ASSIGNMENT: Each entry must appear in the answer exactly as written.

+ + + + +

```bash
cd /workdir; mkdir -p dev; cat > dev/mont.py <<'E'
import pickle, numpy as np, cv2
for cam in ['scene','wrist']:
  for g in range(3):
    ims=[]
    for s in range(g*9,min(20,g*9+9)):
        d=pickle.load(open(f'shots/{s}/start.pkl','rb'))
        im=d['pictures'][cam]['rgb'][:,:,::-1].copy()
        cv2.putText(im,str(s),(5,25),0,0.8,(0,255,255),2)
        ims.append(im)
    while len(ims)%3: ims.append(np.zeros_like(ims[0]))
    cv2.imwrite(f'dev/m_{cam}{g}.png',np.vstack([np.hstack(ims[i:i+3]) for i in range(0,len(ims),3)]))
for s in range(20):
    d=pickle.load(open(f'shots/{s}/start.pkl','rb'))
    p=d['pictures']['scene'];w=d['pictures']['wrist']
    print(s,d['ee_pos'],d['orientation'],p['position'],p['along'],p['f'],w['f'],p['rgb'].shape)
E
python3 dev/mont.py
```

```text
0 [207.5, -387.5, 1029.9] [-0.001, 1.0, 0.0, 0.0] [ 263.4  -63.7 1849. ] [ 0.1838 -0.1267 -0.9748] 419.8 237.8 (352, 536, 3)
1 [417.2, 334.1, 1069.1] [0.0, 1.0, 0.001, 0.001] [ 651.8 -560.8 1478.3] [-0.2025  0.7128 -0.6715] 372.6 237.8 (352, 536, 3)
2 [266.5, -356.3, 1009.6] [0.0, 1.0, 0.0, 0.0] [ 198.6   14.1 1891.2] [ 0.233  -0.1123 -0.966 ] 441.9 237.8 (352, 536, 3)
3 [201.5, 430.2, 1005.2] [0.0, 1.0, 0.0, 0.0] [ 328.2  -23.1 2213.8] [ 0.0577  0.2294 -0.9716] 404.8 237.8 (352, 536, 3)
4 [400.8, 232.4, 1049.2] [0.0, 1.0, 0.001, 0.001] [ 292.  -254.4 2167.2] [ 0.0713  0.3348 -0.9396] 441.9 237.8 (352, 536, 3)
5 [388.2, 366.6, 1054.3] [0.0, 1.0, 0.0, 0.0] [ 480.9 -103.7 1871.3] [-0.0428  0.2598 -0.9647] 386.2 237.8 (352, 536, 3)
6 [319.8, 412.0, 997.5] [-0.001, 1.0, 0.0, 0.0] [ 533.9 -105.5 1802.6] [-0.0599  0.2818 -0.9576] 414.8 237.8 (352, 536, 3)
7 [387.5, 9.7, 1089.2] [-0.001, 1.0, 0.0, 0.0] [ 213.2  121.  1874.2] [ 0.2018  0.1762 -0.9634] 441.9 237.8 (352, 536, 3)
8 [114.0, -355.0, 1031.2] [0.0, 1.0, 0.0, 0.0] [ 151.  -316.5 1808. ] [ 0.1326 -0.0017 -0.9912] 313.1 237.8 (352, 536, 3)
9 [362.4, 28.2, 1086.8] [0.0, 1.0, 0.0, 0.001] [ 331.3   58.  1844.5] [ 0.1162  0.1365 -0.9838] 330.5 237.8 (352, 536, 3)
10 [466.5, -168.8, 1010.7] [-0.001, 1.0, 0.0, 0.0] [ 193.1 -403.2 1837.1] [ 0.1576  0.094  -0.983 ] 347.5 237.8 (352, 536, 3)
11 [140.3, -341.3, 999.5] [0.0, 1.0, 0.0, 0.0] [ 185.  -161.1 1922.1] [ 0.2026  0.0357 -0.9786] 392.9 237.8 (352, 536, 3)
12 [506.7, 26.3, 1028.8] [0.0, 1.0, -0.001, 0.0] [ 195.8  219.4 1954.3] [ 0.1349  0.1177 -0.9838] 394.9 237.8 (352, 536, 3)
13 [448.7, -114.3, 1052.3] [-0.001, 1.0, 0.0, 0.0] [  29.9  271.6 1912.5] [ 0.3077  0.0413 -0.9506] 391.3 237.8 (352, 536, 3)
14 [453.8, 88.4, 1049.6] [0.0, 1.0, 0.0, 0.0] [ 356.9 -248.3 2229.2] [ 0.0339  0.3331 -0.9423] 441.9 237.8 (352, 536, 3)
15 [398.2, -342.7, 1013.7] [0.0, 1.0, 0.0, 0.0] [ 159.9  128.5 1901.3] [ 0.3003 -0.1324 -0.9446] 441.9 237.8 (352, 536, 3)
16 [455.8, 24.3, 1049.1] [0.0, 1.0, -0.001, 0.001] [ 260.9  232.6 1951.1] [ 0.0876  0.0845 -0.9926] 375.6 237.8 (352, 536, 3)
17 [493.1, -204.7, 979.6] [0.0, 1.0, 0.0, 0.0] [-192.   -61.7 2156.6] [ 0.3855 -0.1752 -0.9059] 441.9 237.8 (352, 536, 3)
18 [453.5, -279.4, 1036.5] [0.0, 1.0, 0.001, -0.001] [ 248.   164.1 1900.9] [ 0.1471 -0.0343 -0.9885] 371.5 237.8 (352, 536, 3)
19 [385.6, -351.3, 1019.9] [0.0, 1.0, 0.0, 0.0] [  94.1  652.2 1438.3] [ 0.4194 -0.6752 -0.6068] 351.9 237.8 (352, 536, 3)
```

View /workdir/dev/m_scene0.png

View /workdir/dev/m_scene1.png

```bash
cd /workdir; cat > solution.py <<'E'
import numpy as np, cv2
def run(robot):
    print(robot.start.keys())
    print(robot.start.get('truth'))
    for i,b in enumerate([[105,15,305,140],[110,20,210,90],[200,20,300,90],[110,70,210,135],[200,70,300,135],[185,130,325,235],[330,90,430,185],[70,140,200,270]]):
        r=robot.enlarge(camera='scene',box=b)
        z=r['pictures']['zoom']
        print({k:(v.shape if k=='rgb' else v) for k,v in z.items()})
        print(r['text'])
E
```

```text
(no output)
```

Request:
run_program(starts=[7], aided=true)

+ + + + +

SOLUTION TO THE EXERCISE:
```bash
cd /workdir; mkdir -p dev; cat > dev/mont.py <<'E'
import pickle, numpy as np, cv2
for cam in ['scene','wrist']:
  for g in range(3):
    ims=[]
    for s in range(g*9,min(20,g*9+9)):
        d=pickle.load(open(f'shots/{s}/start.pkl','rb'))
        im=d['pictures'][cam]['rgb'][:,:,::-1].copy()
        cv2.putText(im,str(s),(5,25),0,0.8,(0,255,255),2)
        ims.append(im)
    while len(ims)%3: ims.append(np.zeros_like(ims[0]))
    cv2.imwrite(f'dev/m_{cam}{g}.png',np.vstack([np.hstack(ims[i:i+3]) for i in range(0,len(ims),3)]))
for s in range(20):
    d=pickle.load(open(f'shots/{s}/start.pkl','rb'))
    p=d['pictures']['scene'];w=d['pictures']['wrist']
    print(s,d['ee_pos'],d['orientation'],p['position'],p['along'],p['f'],w['f'],p['rgb'].shape)
E
python3 dev/mont.py
```

```text
0 [207.5, -387.5, 1029.9] [-0.001, 1.0, 0.0, 0.0] [ 263.4  -63.7 1849. ] [ 0.1838 -0.1267 -0.9748] 419.8 237.8 (352, 536, 3)
1 [417.2, 334.1, 1069.1] [0.0, 1.0, 0.001, 0.001] [ 651.8 -560.8 1478.3] [-0.2025  0.7128 -0.6715] 372.6 237.8 (352, 536, 3)
2 [266.5, -356.3, 1009.6] [0.0, 1.0, 0.0, 0.0] [ 198.6   14.1 1891.2] [ 0.233  -0.1123 -0.966 ] 441.9 237.8 (352, 536, 3)
3 [201.5, 430.2, 1005.2] [0.0, 1.0, 0.0, 0.0] [ 328.2  -23.1 2213.8] [ 0.0577  0.2294 -0.9716] 404.8 237.8 (352, 536, 3)
4 [400.8, 232.4, 1049.2] [0.0, 1.0, 0.001, 0.001] [ 292.  -254.4 2167.2] [ 0.0713  0.3348 -0.9396] 441.9 237.8 (352, 536, 3)
5 [388.2, 366.6, 1054.3] [0.0, 1.0, 0.0, 0.0] [ 480.9 -103.7 1871.3] [-0.0428  0.2598 -0.9647] 386.2 237.8 (352, 536, 3)
6 [319.8, 412.0, 997.5] [-0.001, 1.0, 0.0, 0.0] [ 533.9 -105.5 1802.6] [-0.0599  0.2818 -0.9576] 414.8 237.8 (352, 536, 3)
7 [387.5, 9.7, 1089.2] [-0.001, 1.0, 0.0, 0.0] [ 213.2  121.  1874.2] [ 0.2018  0.1762 -0.9634] 441.9 237.8 (352, 536, 3)
8 [114.0, -355.0, 1031.2] [0.0, 1.0, 0.0, 0.0] [ 151.  -316.5 1808. ] [ 0.1326 -0.0017 -0.9912] 313.1 237.8 (352, 536, 3)
9 [362.4, 28.2, 1086.8] [0.0, 1.0, 0.0, 0.001] [ 331.3   58.  1844.5] [ 0.1162  0.1365 -0.9838] 330.5 237.8 (352, 536, 3)
10 [466.5, -168.8, 1010.7] [-0.001, 1.0, 0.0, 0.0] [ 193.1 -403.2 1837.1] [ 0.1576  0.094  -0.983 ] 347.5 237.8 (352, 536, 3)
11 [140.3, -341.3, 999.5] [0.0, 1.0, 0.0, 0.0] [ 185.  -161.1 1922.1] [ 0.2026  0.0357 -0.9786] 392.9 237.8 (352, 536, 3)
12 [506.7, 26.3, 1028.8] [0.0, 1.0, -0.001, 0.0] [ 195.8  219.4 1954.3] [ 0.1349  0.1177 -0.9838] 394.9 237.8 (352, 536, 3)
13 [448.7, -114.3, 1052.3] [-0.001, 1.0, 0.0, 0.0] [  29.9  271.6 1912.5] [ 0.3077  0.0413 -0.9506] 391.3 237.8 (352, 536, 3)
14 [453.8, 88.4, 1049.6] [0.0, 1.0, 0.0, 0.0] [ 356.9 -248.3 2229.2] [ 0.0339  0.3331 -0.9423] 441.9 237.8 (352, 536, 3)
15 [398.2, -342.7, 1013.7] [0.0, 1.0, 0.0, 0.0] [ 159.9  128.5 1901.3] [ 0.3003 -0.1324 -0.9446] 441.9 237.8 (352, 536, 3)
16 [455.8, 24.3, 1049.1] [0.0, 1.0, -0.001, 0.001] [ 260.9  232.6 1951.1] [ 0.0876  0.0845 -0.9926] 375.6 237.8 (352, 536, 3)
17 [493.1, -204.7, 979.6] [0.0, 1.0, 0.0, 0.0] [-192.   -61.7 2156.6] [ 0.3855 -0.1752 -0.9059] 441.9 237.8 (352, 536, 3)
18 [453.5, -279.4, 1036.5] [0.0, 1.0, 0.001, -0.001] [ 248.   164.1 1900.9] [ 0.1471 -0.0343 -0.9885] 371.5 237.8 (352, 536, 3)
19 [385.6, -351.3, 1019.9] [0.0, 1.0, 0.0, 0.0] [  94.1  652.2 1438.3] [ 0.4194 -0.6752 -0.6068] 351.9 237.8 (352, 536, 3)
```

View /workdir/dev/m_scene0.png

View /workdir/dev/m_scene1.png

```bash
cd /workdir; cat > solution.py <<'E'
import numpy as np, cv2
def run(robot):
    print(robot.start.keys())
    print(robot.start.get('truth'))
    for i,b in enumerate([[105,15,305,140],[110,20,210,90],[200,20,300,90],[110,70,210,135],[200,70,300,135],[185,130,325,235],[330,90,430,185],[70,140,200,270]]):
        r=robot.enlarge(camera='scene',box=b)
        z=r['pictures']['zoom']
        print({k:(v.shape if k=='rgb' else v) for k,v in z.items()})
        print(r['text'])
E
```

```text
(no output)
```

Request:
run_program(starts=[7], aided=true)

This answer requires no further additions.